While some judges today appreciate standard-sized, square, level-topped, deep-chested, open moving dogs, others award over-standard, slab-sided ones with poor front assemblies, high withers and bad toplines. Gerda felt it was the breeder’s responsibility first, but the judge must know a given breed well to excuse and educate where necessary. It should not be about assignments, but the dogs, but the trend has changed. Gerda had judge friends who refused to play the proverbial game then suffered with additional assignments. Those that participated gained power, income, and more judging invites. Gerda claimed judges were indirectly encouraged, by the AKC and/or reps, to put up the handlers. At first I did not believe her, but upon investigation, I believed it to be true. She felt it was harder than ever for a breeder-owner-handler (like me) to get in the Top 10 and maintain that status. Gerda had a strong opinion that dog shows are no longer about the dogs, but about the numbers and money. She was frustrated by such “shenanigans” and said it destroyed what the AKC once stood for – to work in the best interest of purebred dogs.

I talked with Gerda at Christmas and was ready to call her after the Chicago International. I was excited to tell her about my exciting special (84 crosses to her famed, Ch. Gandharra). In 3 outings, he started out the year with 2 more Group placements (total of 9), and was in the Top 10. Those 2 recent Group placements were from iconic Afghan judges as well. She respected both of those individuals, but repeatedly over the past 10 years stated one, “was a hard nut to crack.” Well, I did it! Gerda, was full of delight when I called… maybe longing for those days with Phaedra.

We also discussed dancing in Austria (she was a Waltz princess in Vienna), her safari, breeding, showing, raising kids, art, music, and vitamins. Yowza! She liked those vitamins!  Claimed she had the mind of a 60 year-old, so she tried to sell them to everyone. Regardless, like an attentive student, I took notes, and that’s why I have the information for this tribute. She would repeat stories she embellished and I never stopped her. I chuckled; she was a character.

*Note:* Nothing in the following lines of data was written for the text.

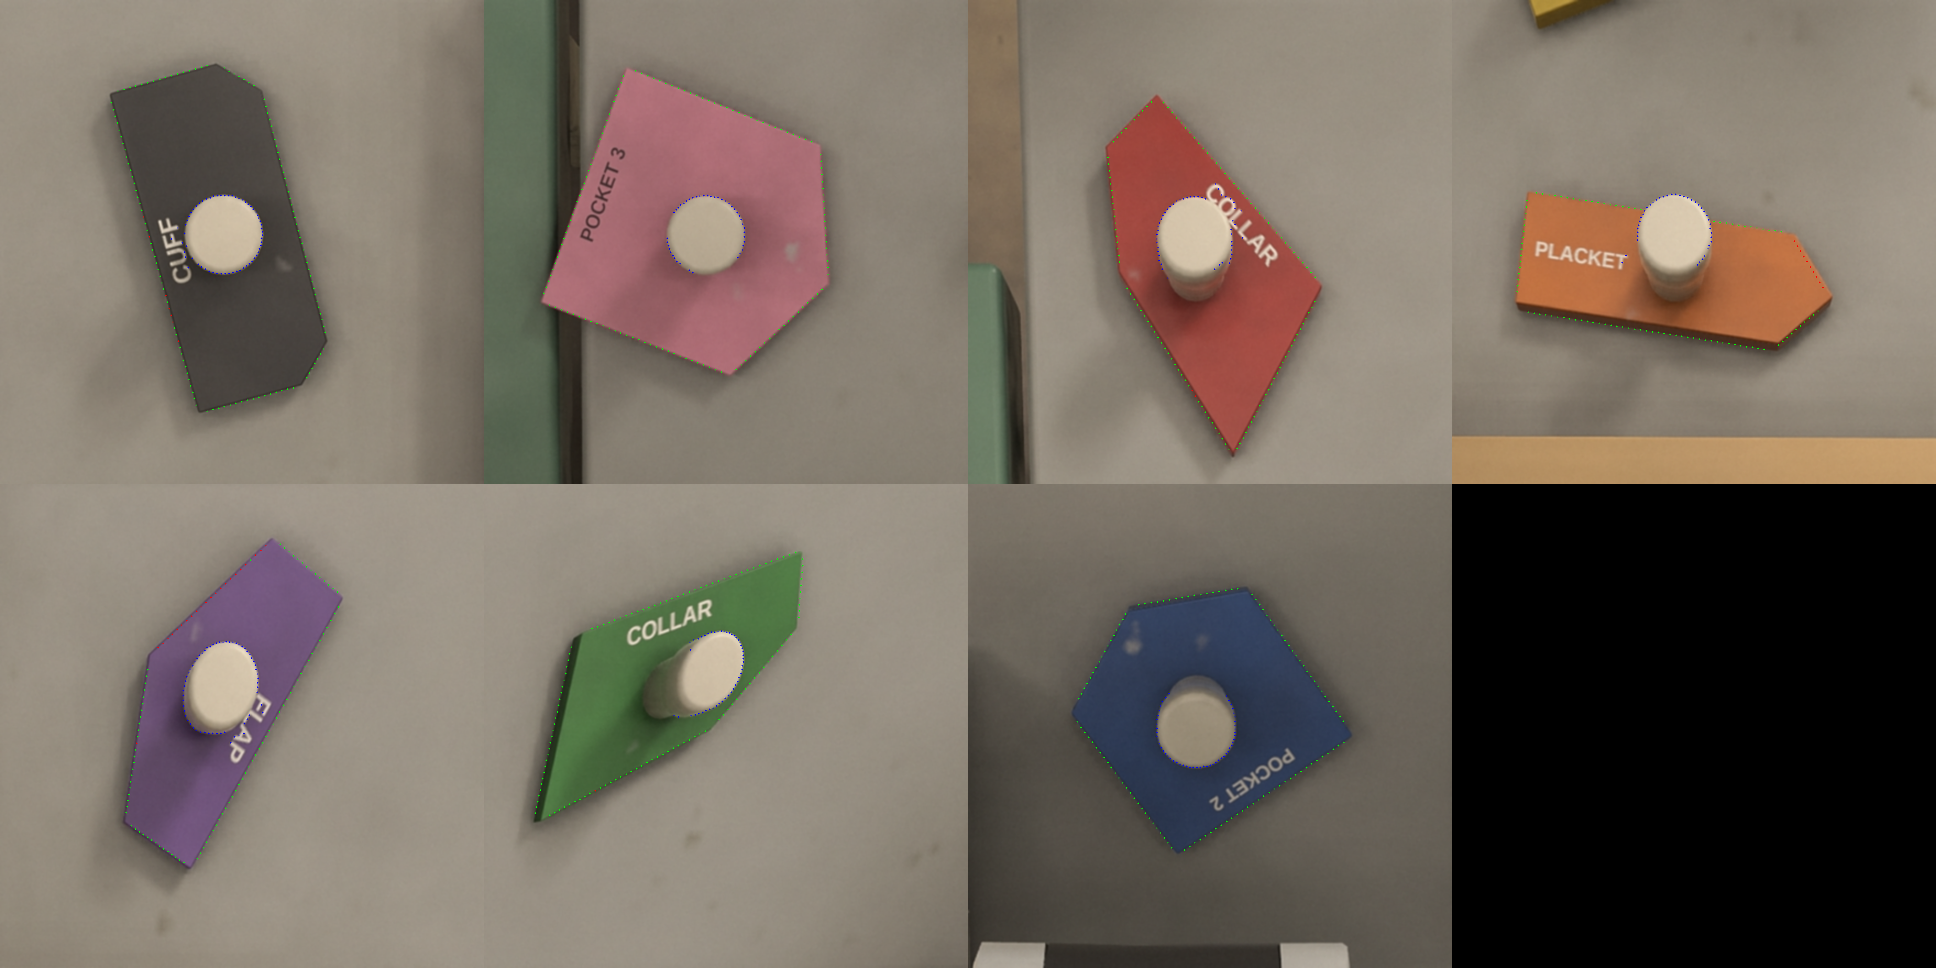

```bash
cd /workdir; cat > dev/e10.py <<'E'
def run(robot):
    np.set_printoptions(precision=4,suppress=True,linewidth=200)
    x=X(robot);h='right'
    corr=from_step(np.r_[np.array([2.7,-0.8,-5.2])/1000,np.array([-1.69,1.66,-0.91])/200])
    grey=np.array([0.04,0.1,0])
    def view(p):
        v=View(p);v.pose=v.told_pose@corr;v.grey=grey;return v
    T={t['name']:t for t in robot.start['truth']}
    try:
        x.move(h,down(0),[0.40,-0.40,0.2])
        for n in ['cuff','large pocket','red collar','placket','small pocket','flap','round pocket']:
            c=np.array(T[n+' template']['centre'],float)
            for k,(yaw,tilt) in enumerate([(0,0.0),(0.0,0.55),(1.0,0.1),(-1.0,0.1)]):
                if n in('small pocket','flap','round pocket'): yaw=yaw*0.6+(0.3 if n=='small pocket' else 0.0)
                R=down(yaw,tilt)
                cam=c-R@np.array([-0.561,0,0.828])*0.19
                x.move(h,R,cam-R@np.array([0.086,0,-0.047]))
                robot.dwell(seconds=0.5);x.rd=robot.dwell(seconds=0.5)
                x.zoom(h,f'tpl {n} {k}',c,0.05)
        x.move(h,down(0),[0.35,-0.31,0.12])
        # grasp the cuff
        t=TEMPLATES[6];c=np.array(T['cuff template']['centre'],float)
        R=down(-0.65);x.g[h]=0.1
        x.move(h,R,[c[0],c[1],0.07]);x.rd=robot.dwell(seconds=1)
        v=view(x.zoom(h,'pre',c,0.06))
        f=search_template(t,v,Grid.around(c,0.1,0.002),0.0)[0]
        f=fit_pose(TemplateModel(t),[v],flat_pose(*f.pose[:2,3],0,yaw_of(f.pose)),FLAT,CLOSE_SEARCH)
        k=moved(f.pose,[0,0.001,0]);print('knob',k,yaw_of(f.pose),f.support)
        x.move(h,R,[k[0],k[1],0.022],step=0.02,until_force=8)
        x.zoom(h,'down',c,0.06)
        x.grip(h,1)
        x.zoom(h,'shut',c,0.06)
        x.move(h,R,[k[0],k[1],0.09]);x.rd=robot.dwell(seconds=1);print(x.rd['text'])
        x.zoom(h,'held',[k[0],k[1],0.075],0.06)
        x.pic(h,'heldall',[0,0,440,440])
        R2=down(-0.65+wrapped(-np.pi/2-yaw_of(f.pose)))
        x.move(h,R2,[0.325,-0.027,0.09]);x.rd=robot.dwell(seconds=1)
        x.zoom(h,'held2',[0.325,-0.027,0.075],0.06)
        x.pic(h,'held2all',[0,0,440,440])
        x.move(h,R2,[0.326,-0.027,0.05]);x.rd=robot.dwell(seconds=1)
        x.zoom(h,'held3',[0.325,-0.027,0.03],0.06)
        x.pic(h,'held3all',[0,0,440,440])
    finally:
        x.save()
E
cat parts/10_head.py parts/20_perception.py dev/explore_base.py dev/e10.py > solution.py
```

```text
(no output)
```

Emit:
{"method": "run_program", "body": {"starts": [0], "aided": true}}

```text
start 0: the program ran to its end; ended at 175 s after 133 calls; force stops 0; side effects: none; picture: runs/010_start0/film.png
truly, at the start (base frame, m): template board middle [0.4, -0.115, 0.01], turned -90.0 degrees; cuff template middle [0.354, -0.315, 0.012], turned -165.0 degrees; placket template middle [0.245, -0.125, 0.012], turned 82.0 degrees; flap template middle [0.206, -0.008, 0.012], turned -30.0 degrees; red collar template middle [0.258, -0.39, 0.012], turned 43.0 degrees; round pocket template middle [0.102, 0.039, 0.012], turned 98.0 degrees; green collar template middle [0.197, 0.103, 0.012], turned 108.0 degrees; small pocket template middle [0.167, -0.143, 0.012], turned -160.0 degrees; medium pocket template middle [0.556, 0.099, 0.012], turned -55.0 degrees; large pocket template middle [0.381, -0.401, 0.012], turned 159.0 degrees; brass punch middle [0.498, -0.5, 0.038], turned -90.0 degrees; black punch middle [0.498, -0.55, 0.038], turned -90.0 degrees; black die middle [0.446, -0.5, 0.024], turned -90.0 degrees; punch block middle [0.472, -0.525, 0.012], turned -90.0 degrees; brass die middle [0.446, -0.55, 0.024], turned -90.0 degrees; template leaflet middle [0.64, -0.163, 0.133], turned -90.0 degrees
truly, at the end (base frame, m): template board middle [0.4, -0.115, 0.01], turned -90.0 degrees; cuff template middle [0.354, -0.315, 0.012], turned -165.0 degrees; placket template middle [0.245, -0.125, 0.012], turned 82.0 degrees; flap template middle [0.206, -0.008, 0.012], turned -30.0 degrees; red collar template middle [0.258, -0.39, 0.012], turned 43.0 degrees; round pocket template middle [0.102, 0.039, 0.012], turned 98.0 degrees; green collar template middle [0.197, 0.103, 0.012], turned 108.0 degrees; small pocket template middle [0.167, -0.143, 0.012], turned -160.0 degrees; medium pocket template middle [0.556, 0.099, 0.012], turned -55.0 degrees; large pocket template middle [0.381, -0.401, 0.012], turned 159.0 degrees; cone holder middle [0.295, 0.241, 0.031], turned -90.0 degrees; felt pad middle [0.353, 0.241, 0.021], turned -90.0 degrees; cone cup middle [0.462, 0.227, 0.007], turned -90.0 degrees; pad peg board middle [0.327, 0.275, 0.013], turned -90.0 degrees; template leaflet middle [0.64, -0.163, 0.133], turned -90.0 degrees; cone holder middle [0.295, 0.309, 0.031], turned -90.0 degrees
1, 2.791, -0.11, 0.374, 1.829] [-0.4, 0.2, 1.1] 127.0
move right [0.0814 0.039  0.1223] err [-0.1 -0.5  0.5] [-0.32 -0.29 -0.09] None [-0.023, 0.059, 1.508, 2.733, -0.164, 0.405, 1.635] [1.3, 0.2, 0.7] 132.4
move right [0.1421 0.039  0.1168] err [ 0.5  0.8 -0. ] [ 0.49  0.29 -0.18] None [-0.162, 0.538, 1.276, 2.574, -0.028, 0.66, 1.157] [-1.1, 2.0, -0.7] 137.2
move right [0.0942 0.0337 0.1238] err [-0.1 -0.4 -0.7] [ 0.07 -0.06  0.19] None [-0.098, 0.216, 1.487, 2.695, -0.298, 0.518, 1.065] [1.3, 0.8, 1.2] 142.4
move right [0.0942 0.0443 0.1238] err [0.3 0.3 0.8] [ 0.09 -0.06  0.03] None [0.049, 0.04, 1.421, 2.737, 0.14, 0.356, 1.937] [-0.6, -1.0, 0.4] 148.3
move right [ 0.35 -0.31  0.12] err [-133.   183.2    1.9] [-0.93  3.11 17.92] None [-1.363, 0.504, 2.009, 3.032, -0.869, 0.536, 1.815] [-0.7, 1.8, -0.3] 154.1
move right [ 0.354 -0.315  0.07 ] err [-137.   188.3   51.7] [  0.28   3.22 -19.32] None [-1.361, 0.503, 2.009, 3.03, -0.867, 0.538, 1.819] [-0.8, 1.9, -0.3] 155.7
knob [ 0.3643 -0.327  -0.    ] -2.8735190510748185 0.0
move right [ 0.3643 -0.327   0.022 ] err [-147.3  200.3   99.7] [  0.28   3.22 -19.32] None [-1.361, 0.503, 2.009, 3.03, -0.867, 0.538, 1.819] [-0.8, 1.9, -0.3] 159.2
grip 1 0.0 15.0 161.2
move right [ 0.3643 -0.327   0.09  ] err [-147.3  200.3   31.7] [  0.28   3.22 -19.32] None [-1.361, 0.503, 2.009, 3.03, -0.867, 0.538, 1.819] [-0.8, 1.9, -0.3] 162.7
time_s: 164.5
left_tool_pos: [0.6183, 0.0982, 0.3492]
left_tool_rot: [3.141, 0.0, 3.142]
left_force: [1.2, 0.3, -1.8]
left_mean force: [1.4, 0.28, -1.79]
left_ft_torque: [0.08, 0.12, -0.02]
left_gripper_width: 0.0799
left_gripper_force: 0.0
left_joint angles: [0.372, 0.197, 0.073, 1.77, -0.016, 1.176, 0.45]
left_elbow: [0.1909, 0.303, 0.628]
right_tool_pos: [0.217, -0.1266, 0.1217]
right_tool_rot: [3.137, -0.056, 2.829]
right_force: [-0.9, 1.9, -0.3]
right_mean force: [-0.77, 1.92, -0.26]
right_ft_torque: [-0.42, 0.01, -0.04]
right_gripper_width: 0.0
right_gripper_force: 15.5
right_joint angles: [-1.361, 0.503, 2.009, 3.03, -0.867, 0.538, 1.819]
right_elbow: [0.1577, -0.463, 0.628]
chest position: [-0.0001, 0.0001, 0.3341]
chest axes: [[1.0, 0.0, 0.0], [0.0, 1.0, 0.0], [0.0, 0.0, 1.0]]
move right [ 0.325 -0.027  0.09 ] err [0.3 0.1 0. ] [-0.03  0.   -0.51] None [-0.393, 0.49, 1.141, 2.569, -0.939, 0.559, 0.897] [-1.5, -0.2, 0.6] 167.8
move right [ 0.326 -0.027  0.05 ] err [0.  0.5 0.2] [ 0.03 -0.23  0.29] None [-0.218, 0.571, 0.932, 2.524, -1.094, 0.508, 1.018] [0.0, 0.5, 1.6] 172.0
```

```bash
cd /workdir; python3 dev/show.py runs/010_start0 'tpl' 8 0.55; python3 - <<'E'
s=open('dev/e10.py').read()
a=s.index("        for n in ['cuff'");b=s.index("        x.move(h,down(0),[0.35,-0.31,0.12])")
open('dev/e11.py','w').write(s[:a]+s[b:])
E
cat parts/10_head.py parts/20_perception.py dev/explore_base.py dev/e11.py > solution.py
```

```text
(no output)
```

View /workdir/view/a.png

After 42 years in Afghans and 8 Sharrah generations, having the first confirmed case of Parvo in the Midwest (yes, I am the one who started the fund and campaign and raised over $1 million for Cornell), then becoming the “Logansport Girl” (yes, again, and after that assault, judges must sign their books before handing out ribbons), going through challenges with Gerda early on, and communicating with her consistently in the past decade, will remain special. Though Dr. Kennedy was not a Parent Club member, Afghans and the dog world lost a grand lady and a tower of strength; the aura around her memory lingers.

Go around the ring, Gerda… one last time.